In case you didn't notice, the United States voted for president Monday. Six Arkansans participated. About two dozen Arkansans, plus members of the media, watched it happen.
In case you didn’t notice, the United States voted for president Monday. Six Arkansans participated. About two dozen Arkansans, plus members of the media, watched it happen.
Monday was the day that the Electoral College electors gathered across the country. In Arkansas, six longtime Republican activists met in the Old Supreme Court chamber at the Capitol to vote for Mitt Romney.
Arkansans might be surprised to learn that, on Election Day, they were not actually voting for Obama and Romney, despite what their ballots said. Instead, they were choosing between these six Republicans and the Democrats’ six, and trusting that the members of whichever group won would keep their pledges to follow the people’s will. Under the Constitution, they don’t have to.
I’ve made my thoughts known on the Electoral College in this space more than once: It should be kept but altered. Instead of six votes, Arkansas should have 60 — enough that they could be divided among the candidates based on the popular vote rather than all given to the winner no matter how close the election.
We’re told again and again — and the point was made Monday — that this process gives small states a say. Really? A candidate can win by one vote in each of the 11 largest states and not even be on the ballot in the others and still be elected president. That’s not exactly “one person, one vote.” Moreover, because Arkansas is not a “battleground state,” the candidates can safely ignore it, which they do. President Obama has not visited here since 2006, while Mitt Romney came once this year.
Those arguments won’t alter the status quo. Humans resist change. There have been 44 presidential administrations in American history, and four times they have not been the winner of the most popular votes. The latest was the year 2000. Each time, the Electoral College has survived.
As for the proceedings themselves, they were given the weight and dignity they deserved by Secretary of State Mark Martin, his staff, and the electors themselves. The electors were sworn in by soon-to-be Court of Appeals Judge Rhonda Wood. They were polled orally as to their selections for president and then vice president. Each clearly answered “Mitt Romney” and then “Paul Ryan” without further editorial comment. Then they made it official with a written vote.
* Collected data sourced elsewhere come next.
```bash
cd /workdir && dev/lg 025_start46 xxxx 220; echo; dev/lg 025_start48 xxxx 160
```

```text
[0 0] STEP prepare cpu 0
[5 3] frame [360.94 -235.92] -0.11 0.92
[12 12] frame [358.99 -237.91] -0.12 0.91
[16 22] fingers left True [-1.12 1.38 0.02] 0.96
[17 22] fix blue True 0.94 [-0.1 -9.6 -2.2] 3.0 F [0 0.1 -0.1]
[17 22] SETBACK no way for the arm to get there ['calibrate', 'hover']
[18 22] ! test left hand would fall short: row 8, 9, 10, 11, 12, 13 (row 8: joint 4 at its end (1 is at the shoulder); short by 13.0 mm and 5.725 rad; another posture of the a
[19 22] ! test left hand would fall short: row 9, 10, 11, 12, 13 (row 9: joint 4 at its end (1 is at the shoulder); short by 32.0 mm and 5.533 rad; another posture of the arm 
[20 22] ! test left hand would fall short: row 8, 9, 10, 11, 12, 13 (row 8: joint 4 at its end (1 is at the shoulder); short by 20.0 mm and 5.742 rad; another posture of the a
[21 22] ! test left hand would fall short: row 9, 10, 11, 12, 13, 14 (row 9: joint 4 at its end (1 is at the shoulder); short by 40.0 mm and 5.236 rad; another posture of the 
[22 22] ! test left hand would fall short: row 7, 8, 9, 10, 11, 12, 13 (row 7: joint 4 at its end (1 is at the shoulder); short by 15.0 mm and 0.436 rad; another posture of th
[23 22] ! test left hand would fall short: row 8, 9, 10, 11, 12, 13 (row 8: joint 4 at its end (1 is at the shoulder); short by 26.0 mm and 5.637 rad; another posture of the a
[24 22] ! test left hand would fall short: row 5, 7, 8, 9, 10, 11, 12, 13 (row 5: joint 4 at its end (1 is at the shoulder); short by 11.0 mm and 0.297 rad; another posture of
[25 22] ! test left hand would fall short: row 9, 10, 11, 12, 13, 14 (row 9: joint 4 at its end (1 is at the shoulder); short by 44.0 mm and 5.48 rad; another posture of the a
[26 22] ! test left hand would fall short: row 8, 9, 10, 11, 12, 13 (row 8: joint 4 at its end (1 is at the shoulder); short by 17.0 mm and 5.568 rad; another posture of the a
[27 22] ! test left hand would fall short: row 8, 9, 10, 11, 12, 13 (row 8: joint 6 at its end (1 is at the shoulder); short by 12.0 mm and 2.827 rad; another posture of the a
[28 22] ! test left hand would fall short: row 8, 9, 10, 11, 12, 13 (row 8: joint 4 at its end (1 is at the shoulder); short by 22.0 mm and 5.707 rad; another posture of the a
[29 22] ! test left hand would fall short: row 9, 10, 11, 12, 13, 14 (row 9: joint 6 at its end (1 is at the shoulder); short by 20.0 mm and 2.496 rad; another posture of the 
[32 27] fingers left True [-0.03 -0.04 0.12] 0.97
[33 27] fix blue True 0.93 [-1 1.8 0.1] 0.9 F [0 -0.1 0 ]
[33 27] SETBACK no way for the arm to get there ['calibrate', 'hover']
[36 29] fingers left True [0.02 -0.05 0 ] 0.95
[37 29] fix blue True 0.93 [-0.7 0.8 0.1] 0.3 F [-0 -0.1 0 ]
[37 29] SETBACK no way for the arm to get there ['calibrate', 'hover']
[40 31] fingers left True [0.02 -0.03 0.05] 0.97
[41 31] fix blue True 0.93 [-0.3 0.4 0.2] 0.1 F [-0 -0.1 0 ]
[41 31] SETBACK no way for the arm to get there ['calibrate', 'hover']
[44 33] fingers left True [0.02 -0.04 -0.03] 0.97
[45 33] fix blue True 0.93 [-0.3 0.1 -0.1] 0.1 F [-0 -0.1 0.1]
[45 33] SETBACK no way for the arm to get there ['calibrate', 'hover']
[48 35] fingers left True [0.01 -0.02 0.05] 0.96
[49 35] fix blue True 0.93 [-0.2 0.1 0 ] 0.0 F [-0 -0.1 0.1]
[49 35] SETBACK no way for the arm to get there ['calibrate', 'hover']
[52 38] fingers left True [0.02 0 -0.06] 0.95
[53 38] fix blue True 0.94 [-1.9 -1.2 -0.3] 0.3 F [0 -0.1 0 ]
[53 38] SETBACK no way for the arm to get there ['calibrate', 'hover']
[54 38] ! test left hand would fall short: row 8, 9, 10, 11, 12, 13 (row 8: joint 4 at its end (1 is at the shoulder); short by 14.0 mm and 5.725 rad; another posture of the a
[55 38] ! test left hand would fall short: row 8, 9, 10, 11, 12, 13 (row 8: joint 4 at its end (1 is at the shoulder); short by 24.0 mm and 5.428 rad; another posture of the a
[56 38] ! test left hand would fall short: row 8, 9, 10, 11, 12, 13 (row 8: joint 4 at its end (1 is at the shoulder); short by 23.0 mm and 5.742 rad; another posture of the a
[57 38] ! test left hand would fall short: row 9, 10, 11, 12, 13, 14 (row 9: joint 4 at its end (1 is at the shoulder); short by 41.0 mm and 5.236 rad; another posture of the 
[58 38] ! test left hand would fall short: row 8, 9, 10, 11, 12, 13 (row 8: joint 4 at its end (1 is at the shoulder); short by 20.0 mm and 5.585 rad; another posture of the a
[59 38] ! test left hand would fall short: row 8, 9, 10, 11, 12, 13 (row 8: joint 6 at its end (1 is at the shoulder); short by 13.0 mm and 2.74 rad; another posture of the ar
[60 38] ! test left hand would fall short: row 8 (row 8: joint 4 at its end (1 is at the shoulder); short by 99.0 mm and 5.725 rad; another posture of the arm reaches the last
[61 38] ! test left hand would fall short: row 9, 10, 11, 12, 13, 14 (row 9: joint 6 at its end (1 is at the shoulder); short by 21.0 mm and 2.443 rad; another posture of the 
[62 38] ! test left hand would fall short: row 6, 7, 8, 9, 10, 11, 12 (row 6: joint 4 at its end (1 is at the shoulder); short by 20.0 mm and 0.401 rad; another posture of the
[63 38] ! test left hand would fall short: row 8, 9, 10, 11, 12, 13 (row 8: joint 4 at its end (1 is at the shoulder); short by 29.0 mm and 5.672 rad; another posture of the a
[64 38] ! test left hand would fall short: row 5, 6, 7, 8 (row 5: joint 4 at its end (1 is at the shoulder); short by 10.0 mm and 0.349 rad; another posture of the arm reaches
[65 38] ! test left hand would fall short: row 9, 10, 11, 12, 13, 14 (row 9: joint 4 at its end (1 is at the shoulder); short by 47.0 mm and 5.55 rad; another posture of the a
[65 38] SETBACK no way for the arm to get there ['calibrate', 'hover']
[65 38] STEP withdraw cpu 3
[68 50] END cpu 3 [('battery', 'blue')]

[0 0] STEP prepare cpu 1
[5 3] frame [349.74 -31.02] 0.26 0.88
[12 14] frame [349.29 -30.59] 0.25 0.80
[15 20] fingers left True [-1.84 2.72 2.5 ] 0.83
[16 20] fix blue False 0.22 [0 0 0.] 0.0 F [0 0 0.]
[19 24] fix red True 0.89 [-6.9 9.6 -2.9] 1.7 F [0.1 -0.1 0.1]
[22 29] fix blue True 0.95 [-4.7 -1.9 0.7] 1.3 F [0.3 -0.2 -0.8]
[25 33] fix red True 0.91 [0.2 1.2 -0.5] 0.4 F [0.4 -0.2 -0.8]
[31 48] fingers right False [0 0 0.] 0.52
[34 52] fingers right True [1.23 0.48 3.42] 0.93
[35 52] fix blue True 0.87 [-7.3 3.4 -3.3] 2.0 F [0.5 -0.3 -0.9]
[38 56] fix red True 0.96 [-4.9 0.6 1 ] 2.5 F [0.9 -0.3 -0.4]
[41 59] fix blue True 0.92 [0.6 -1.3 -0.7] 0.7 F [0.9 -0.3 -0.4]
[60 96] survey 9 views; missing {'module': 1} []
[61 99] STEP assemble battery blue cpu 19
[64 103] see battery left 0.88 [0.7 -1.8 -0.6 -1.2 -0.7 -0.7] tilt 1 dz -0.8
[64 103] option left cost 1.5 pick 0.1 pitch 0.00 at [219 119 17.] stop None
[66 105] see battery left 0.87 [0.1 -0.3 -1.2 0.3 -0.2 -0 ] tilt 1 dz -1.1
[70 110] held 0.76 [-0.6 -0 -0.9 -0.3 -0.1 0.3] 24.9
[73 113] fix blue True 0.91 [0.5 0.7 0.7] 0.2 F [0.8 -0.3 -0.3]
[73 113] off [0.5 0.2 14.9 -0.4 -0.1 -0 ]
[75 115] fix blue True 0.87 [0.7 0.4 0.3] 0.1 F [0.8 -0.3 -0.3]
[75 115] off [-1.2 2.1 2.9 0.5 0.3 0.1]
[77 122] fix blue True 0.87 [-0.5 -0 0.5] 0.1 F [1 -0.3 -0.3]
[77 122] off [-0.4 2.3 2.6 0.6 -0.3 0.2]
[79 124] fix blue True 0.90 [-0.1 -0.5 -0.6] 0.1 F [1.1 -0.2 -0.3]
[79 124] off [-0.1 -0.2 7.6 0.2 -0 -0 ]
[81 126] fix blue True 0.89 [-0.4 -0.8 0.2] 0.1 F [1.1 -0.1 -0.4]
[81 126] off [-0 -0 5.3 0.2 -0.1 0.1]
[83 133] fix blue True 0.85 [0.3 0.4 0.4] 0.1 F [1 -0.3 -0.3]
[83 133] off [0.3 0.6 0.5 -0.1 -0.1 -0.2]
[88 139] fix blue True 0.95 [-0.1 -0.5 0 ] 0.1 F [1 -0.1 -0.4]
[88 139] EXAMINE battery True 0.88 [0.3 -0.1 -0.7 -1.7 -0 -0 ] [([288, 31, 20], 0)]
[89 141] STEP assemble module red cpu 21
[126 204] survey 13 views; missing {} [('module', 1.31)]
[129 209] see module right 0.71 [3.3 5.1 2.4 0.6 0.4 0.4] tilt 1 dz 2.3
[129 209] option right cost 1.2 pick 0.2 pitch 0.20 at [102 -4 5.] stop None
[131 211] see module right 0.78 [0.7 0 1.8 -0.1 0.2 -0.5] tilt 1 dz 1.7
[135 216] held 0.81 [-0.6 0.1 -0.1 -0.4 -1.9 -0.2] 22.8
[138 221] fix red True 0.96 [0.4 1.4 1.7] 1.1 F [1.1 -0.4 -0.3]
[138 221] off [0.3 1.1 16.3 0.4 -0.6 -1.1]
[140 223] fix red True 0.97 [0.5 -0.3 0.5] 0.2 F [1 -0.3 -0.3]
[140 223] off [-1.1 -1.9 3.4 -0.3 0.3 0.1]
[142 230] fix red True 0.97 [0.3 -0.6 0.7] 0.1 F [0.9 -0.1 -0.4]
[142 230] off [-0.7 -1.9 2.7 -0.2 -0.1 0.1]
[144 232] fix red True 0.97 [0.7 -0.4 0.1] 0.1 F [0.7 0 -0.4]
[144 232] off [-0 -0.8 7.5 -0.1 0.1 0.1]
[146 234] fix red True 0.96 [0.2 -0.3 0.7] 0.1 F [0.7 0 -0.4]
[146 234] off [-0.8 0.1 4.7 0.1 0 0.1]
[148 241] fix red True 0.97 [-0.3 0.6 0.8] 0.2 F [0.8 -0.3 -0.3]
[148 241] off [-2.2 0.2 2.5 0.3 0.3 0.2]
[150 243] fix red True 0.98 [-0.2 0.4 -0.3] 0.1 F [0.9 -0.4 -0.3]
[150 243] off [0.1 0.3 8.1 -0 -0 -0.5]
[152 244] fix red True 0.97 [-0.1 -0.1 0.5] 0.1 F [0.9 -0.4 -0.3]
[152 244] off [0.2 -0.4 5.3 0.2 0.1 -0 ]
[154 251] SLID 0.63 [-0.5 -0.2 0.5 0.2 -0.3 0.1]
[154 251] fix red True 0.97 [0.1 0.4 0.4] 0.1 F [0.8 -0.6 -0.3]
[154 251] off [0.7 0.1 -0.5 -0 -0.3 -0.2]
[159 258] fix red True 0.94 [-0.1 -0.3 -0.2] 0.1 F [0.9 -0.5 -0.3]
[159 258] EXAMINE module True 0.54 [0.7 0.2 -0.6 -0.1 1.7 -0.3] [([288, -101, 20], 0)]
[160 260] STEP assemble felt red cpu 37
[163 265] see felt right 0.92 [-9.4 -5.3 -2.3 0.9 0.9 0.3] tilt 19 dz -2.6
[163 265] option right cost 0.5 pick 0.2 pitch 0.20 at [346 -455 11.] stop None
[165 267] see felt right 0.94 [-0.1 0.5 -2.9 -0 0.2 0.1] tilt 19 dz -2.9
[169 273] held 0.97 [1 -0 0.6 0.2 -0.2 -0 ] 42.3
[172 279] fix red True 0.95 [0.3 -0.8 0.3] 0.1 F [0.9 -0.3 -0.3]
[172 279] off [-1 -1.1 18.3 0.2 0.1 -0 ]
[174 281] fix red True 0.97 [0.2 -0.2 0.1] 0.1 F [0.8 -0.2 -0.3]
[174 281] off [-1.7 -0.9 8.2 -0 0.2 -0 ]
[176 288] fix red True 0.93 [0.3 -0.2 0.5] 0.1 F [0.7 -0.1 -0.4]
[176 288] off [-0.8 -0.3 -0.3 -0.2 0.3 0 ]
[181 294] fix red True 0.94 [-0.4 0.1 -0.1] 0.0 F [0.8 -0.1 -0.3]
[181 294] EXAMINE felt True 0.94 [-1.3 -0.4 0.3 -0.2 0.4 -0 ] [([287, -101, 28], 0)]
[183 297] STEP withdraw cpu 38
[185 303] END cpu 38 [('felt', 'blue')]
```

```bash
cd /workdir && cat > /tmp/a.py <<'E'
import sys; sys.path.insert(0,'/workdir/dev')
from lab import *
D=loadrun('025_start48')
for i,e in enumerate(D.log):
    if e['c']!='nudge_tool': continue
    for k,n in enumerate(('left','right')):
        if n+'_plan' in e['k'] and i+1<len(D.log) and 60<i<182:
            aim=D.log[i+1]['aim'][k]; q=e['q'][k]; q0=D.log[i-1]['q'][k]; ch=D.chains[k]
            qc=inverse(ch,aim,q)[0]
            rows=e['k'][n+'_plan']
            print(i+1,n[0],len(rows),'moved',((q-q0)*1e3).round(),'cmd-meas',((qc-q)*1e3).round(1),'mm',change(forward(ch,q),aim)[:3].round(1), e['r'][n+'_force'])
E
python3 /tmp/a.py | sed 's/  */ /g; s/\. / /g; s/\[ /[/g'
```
It was over in about 30 minutes.
The electors were all longtime GOP activists – state Rep. Jonathan Barnett of Siloam Springs, state Republican Party Chairman Doyle Webb, Reta Hamilton of Bella Vista, Larry Bailey of Hot Springs, Benny Speaks of Mountain Home, and Robin Lundstrum of Elm Springs.
They deserved this honor. All of them had been working to elect Republicans since the days when the party barely existed in Arkansas, which was not very long ago, and they were in a cheerful mood despite the fact that their candidate was destined to lose that day. “I’ve worked here since 1987 to do this,” Hamilton said afterwards, pointing out that her party had won control of both houses in the state Legislature this year. Webb said he teared up “as you think about the Founding Fathers and the process they put in place in the Constitution, and here we are today participating in that process and carrying it forward. It’s a heavy responsibility.”
A responsibility better granted to all voters rather than to six, but this is the way we’ll elect our president for the foreseeable future. It could be better. It certainly could be a lot worse.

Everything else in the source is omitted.